Traveling Abroad? Here's How to Leverage the Strong Dollar
Jane McManus can hardly believe her luck. The New York-based sportswriter for ESPN.com is planning a summer vacation with her family in Ireland.
Following the strength of the U.S. dollar, McManus upgraded their travel plans, reserving a swankier hotel room in Dublin and booking a couple of days at a 13th-century castle. The overall cost will be about 30 percent less than last summer's vacation to Italy when the dollar was much weaker, McManus estimates. "Wow, it's so different," she marvels.
With the dollar near parity with the euro, airfares to Paris are down 14 percent from a year ago, according to popular travel site Orbitz. Hotel rates have sunk 10 percent from last year. London, Rome and Barcelona are among other popular locales with cheaper hotels and airfares than last year, according to Orbitz data. The Points Guy Brian Kelly also singles out Japan, thanks to the weak yen; Finland, the only Scandinavian country to use the euro; and South Africa, whose currency has sunk by almost half over the last few years.
You do not have to leave North America to feel the impact. Canada's currency has slumped to around 80 cents on the dollar. As a result, travel trends are already shifting: International air traffic for U.S. citizens in January was up 7.2 percent over the previous year, according to the National Travel & Tourism Office.
Of course, it is still only March. Currency markets are famously volatile and could turn at any moment. That is why some travelers are wondering how to lock in these favorable exchange rates, and make sure that they are able to see Europe or Canada or Mexico on the cheap.
What You Can Do
- Prepay at current rates -- your flights, hotel rooms and excursions. "Hotels that used to be $160 a night in U.S. dollars are now $130," says Carl O'Donnell, 23, a New York-based reporter for Mergermarket who is planning a summer jaunt with his girlfriend to historic French-Canadian Quebec City. He is thinking about locking in some prices now. O'Donnell is tacking on additional days to their trip, and adding pricey excursions like boat rides. "It feels great to be getting a big discount," he says.
- Hedge your cash needs with a foreign-currency bank account. Florida-based EverBank offers a variety, ranging from the Indian rupee to the Chinese renminbi, that you buy at today's rates to hold and spend later. "Usually, most of our clients are investors," says Chris Gaffney, president of world markets for EverBank. "But recently, with the euro hitting multi-year lows, we have seen more people coming to us to lock in travel-related expenses." EverBank's foreign-currency deposit accounts do not charge monthly fees, but they do require a $2,500 minimum. Before you depart, Gaffney suggests buying a bank draft, or having the money wired overseas, so you do not have to convert cash back and forth (and get hit with fees both ways).

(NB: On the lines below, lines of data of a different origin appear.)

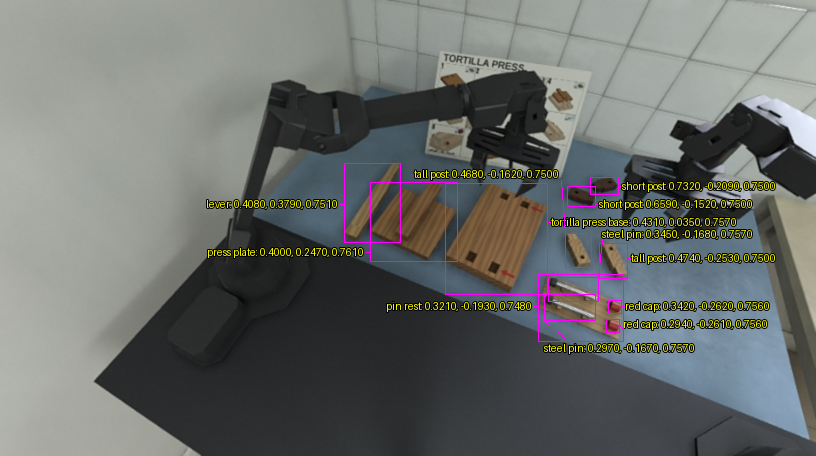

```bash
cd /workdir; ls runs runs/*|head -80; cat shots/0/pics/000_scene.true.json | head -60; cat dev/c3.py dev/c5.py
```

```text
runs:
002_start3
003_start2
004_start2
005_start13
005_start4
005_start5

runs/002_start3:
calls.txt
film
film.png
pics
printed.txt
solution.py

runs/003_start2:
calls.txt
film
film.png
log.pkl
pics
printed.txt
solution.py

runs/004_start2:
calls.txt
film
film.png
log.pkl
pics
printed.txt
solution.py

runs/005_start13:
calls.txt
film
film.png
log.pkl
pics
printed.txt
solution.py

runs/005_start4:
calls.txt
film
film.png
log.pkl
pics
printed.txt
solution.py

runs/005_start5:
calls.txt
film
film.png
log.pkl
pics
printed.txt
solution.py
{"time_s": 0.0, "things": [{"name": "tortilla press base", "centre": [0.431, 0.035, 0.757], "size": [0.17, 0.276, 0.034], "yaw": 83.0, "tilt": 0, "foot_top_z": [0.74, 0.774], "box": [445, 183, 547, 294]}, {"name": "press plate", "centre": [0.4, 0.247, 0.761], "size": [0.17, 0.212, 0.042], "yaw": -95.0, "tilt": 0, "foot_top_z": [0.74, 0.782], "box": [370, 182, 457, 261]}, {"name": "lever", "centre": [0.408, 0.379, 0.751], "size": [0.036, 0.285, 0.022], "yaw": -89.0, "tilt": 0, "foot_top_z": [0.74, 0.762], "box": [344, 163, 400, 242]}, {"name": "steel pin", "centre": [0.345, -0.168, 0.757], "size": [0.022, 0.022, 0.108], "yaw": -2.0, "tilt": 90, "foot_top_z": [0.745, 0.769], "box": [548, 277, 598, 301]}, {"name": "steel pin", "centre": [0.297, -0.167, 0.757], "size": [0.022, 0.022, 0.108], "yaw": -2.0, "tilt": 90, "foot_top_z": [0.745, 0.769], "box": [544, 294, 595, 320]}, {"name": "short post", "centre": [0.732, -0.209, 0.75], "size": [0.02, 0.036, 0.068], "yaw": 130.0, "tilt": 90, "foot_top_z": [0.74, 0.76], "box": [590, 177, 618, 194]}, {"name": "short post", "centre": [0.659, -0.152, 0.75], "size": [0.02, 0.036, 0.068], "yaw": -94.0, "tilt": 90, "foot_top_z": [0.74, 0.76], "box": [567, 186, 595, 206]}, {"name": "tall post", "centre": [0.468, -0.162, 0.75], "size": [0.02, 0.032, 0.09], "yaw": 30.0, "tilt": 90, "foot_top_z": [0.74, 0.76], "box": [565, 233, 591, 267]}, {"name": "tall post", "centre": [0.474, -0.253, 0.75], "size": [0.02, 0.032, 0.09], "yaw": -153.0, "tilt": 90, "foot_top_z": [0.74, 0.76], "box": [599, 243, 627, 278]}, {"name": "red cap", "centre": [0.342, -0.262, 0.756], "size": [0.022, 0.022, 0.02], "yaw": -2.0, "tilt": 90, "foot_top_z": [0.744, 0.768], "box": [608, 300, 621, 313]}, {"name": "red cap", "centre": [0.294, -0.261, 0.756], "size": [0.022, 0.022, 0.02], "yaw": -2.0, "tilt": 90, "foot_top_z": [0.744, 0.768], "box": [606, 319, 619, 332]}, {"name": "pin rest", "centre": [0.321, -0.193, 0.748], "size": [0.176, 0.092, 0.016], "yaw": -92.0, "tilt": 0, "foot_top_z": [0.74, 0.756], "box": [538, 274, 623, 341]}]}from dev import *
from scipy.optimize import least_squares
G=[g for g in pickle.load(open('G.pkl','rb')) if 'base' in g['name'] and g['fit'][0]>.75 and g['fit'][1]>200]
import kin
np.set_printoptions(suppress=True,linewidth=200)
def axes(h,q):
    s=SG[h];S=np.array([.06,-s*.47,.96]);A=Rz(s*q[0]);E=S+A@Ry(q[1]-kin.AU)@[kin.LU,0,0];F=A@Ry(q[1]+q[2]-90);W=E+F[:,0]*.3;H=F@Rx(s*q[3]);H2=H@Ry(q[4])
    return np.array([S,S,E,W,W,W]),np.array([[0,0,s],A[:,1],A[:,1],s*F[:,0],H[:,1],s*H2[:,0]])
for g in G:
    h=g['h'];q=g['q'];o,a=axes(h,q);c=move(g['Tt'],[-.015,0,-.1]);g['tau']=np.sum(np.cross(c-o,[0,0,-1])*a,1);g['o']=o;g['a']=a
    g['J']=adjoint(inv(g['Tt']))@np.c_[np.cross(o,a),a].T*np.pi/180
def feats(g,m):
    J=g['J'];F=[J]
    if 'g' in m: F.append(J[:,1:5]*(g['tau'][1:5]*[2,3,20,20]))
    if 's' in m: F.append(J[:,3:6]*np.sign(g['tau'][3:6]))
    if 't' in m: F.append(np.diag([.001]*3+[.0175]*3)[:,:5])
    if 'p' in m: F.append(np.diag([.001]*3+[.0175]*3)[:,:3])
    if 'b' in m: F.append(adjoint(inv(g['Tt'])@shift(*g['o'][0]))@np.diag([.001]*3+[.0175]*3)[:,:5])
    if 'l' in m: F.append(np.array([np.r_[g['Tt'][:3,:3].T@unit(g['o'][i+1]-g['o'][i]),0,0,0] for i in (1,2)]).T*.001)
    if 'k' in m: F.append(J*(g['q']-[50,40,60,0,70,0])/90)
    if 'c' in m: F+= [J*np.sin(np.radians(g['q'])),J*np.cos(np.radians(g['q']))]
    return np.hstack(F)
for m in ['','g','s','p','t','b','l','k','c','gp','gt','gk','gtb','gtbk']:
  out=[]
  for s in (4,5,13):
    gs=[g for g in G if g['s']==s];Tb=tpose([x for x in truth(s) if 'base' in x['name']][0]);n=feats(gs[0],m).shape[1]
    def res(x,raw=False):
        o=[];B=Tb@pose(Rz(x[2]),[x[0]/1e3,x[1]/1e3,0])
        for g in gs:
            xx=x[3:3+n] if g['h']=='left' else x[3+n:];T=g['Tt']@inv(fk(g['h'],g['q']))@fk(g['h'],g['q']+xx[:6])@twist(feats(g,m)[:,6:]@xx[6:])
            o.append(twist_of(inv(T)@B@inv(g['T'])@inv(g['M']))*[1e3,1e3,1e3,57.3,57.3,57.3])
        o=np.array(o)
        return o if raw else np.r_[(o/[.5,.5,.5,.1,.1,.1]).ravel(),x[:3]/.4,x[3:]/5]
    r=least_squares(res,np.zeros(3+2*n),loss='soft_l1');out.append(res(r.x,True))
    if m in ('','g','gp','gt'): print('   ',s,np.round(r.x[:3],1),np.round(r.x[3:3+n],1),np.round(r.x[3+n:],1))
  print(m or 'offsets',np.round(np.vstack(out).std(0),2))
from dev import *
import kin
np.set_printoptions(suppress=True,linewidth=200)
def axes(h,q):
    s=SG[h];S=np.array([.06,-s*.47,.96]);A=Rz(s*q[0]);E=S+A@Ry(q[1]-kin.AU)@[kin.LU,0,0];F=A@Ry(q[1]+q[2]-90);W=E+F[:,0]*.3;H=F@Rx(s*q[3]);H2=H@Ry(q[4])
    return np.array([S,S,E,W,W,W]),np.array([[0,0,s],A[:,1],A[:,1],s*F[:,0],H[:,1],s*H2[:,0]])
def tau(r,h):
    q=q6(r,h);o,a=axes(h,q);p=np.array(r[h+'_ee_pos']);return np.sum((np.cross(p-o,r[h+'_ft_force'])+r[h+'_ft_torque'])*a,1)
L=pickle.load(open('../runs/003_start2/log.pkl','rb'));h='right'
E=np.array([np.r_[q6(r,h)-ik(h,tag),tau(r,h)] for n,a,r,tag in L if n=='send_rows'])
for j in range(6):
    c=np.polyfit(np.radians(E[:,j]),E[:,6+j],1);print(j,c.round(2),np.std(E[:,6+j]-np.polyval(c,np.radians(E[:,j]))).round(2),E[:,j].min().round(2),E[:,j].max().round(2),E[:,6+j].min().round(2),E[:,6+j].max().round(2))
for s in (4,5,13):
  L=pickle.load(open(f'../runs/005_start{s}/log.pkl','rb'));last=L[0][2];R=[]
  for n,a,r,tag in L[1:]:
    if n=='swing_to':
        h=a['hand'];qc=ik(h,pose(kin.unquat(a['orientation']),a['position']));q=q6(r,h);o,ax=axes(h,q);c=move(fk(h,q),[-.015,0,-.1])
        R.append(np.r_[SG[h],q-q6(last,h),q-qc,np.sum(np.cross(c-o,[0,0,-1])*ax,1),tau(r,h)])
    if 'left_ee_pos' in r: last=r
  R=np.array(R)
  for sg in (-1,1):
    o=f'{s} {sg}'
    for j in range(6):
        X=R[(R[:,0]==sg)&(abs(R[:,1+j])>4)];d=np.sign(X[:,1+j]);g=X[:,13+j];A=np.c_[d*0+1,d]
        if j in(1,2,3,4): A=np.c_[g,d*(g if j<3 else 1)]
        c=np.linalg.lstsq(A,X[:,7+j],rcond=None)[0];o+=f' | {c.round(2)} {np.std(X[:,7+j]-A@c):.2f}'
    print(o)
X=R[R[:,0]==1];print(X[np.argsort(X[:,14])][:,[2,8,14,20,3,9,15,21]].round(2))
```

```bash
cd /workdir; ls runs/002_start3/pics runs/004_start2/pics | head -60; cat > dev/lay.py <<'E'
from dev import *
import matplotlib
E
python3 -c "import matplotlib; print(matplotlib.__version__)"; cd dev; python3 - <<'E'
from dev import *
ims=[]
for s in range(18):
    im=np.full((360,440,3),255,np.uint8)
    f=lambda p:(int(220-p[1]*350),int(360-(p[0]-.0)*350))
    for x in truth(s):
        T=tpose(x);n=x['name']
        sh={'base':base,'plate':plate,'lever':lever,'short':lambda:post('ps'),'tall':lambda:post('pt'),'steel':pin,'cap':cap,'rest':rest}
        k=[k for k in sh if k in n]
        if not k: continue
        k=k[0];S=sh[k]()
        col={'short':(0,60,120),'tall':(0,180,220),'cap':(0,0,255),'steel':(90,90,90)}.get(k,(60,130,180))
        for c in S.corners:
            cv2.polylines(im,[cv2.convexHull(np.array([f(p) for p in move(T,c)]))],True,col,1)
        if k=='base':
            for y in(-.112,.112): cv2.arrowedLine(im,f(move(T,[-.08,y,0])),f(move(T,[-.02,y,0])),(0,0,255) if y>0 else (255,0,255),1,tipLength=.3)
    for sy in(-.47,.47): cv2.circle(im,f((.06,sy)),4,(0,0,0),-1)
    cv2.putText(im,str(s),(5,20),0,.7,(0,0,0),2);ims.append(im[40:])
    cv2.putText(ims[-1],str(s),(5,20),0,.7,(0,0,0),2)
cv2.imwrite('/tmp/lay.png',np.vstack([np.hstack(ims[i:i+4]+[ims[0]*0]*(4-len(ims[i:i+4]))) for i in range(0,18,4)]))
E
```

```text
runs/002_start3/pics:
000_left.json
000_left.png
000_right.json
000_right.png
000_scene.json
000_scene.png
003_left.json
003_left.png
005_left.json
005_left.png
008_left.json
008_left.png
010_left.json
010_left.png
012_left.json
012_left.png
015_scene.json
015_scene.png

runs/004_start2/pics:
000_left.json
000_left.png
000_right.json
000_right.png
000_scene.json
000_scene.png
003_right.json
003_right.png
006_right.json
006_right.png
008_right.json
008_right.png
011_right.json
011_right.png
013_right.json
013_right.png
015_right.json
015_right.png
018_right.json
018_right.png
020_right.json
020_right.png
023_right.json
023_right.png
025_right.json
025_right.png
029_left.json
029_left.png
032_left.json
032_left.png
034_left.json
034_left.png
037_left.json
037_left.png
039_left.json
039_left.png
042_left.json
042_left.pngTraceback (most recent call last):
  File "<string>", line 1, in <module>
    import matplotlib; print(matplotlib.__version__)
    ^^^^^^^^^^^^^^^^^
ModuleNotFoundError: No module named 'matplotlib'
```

- Secure traveler's checks now or load some money onto a prepaid card like the Travelex Cash Passport. That comes with a card-purchase fee and foreign ATM withdrawal fees at about $2.50 a pop. You can even buy a few euros at your local bank to spend later, although you have no consumer protections if that cash gets lost or stolen.
- Do not blow any exchange-rate windfall by using the wrong credit card, though. With every $100 trinket you buy, you might be getting knocked another $2 or $3 for foreign transaction fees without even realizing it. One card Matt Schulz, senior industry analyst for CreditCards.com, likes: Barclays Arrival Plus World Elite MasterCard, which has no foreign transaction fees.